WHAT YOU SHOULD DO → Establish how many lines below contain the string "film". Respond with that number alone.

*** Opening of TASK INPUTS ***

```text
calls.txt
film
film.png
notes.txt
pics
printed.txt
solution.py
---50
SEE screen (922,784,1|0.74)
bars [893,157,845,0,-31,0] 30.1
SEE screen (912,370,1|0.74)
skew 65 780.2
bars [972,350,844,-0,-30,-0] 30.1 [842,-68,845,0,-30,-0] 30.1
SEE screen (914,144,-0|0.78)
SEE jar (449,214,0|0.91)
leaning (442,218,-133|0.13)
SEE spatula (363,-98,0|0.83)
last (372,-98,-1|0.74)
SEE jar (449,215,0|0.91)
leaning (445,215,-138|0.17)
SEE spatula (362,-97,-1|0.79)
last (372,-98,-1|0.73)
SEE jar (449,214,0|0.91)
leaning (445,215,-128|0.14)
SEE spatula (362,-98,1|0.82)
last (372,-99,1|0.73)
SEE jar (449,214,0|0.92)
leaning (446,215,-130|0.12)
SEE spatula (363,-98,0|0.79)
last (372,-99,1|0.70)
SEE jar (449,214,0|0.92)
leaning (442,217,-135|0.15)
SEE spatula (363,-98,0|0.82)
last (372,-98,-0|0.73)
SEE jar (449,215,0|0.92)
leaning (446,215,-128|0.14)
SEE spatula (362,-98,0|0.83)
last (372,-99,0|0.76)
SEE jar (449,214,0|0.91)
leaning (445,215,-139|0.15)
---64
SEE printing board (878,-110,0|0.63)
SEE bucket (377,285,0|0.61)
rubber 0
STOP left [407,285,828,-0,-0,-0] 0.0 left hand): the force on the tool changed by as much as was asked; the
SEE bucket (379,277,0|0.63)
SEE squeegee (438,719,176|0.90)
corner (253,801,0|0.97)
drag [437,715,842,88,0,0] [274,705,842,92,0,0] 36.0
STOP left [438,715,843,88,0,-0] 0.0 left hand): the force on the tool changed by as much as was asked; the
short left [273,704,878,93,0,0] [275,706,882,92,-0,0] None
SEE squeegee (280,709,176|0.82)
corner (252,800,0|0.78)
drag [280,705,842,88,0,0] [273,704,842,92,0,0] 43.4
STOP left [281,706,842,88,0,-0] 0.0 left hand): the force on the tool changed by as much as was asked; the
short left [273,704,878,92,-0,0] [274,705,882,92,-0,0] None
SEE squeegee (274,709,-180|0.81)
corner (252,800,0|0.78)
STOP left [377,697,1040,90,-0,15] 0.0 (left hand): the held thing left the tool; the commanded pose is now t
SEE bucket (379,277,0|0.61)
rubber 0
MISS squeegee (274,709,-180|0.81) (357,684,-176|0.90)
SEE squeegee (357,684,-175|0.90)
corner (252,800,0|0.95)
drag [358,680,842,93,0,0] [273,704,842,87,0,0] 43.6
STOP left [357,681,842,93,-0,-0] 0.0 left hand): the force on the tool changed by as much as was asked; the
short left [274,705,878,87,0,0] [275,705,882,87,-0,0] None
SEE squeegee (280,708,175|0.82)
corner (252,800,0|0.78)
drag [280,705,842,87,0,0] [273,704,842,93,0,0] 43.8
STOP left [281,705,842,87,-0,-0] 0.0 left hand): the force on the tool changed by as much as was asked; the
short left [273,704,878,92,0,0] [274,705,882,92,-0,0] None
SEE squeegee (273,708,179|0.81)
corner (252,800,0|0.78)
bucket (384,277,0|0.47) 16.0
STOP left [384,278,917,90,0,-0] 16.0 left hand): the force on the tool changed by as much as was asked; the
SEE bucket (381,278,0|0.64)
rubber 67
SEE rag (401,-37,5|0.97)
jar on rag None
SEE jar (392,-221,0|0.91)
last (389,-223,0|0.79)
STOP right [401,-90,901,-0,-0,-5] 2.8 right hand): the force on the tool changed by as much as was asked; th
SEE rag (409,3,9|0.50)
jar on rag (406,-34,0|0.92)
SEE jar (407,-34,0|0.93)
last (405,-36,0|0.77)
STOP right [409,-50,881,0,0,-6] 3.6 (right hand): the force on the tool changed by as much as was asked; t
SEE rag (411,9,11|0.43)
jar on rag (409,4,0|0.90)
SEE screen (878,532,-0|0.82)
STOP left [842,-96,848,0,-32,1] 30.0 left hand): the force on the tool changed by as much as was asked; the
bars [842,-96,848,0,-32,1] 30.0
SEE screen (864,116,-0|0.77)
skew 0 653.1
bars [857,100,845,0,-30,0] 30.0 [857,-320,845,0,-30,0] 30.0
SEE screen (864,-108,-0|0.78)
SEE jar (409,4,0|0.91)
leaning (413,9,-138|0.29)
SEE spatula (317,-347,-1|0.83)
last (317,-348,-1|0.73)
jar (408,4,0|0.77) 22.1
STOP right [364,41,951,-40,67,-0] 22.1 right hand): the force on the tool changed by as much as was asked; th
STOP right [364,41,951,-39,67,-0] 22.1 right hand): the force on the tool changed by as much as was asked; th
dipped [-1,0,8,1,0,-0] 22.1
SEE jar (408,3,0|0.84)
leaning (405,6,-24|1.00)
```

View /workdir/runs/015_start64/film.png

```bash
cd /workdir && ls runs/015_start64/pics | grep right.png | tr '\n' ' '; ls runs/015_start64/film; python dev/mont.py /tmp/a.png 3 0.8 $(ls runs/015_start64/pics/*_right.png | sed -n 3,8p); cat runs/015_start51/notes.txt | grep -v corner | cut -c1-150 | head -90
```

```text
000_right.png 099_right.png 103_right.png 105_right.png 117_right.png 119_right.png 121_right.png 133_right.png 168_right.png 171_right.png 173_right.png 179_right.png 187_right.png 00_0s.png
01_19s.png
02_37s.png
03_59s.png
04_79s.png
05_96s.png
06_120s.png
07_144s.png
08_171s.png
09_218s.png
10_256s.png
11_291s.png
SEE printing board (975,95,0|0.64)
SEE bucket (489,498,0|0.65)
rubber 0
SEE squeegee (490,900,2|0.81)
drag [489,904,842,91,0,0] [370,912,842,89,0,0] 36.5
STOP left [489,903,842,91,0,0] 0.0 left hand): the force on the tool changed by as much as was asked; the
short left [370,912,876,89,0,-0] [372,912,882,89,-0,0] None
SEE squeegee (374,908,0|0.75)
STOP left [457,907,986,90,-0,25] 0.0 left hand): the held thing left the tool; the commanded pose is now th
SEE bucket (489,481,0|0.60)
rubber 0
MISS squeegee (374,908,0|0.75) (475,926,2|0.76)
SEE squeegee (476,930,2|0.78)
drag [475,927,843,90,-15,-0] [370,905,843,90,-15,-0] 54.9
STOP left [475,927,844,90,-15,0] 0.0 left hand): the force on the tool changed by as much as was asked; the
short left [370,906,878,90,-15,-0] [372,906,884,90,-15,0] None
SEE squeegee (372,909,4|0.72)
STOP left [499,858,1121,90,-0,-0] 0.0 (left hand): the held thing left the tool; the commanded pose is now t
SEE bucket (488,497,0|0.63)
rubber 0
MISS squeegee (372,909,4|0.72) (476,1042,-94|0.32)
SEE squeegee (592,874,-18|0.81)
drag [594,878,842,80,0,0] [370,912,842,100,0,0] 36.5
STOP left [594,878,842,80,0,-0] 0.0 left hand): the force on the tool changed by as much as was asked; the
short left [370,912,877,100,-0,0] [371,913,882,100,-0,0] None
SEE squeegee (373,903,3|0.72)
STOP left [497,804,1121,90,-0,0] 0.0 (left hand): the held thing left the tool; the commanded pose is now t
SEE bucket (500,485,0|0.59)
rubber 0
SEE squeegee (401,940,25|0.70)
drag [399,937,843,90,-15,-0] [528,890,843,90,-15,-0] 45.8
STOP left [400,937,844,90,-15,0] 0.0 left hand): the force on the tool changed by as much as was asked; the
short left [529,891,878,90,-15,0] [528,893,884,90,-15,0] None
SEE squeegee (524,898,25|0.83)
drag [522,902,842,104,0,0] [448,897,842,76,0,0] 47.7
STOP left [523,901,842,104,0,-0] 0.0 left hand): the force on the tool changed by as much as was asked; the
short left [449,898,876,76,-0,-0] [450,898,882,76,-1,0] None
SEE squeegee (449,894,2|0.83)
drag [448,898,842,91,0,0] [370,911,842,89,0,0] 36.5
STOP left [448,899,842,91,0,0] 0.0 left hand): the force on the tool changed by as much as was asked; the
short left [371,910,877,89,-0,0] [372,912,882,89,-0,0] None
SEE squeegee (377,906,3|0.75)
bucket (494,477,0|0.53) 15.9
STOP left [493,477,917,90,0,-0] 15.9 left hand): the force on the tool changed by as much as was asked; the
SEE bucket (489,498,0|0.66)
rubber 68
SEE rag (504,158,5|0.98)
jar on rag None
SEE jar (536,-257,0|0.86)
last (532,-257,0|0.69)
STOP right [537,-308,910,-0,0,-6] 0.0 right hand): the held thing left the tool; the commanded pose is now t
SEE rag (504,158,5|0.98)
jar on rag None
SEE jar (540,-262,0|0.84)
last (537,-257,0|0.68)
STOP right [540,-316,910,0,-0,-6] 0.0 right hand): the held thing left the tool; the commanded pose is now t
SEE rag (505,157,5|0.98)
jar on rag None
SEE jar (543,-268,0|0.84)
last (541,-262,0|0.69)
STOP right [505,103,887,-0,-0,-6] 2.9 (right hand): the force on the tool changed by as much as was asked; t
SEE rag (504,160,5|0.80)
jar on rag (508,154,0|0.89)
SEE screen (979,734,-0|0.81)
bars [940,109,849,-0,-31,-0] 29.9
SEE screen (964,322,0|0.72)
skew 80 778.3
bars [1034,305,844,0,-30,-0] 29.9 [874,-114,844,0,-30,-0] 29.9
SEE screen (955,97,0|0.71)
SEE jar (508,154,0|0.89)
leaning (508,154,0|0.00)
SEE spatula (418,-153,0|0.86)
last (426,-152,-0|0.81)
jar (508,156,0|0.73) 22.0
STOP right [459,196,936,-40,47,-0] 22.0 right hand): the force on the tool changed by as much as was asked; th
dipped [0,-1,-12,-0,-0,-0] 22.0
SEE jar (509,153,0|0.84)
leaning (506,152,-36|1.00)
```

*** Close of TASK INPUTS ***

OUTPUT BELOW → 4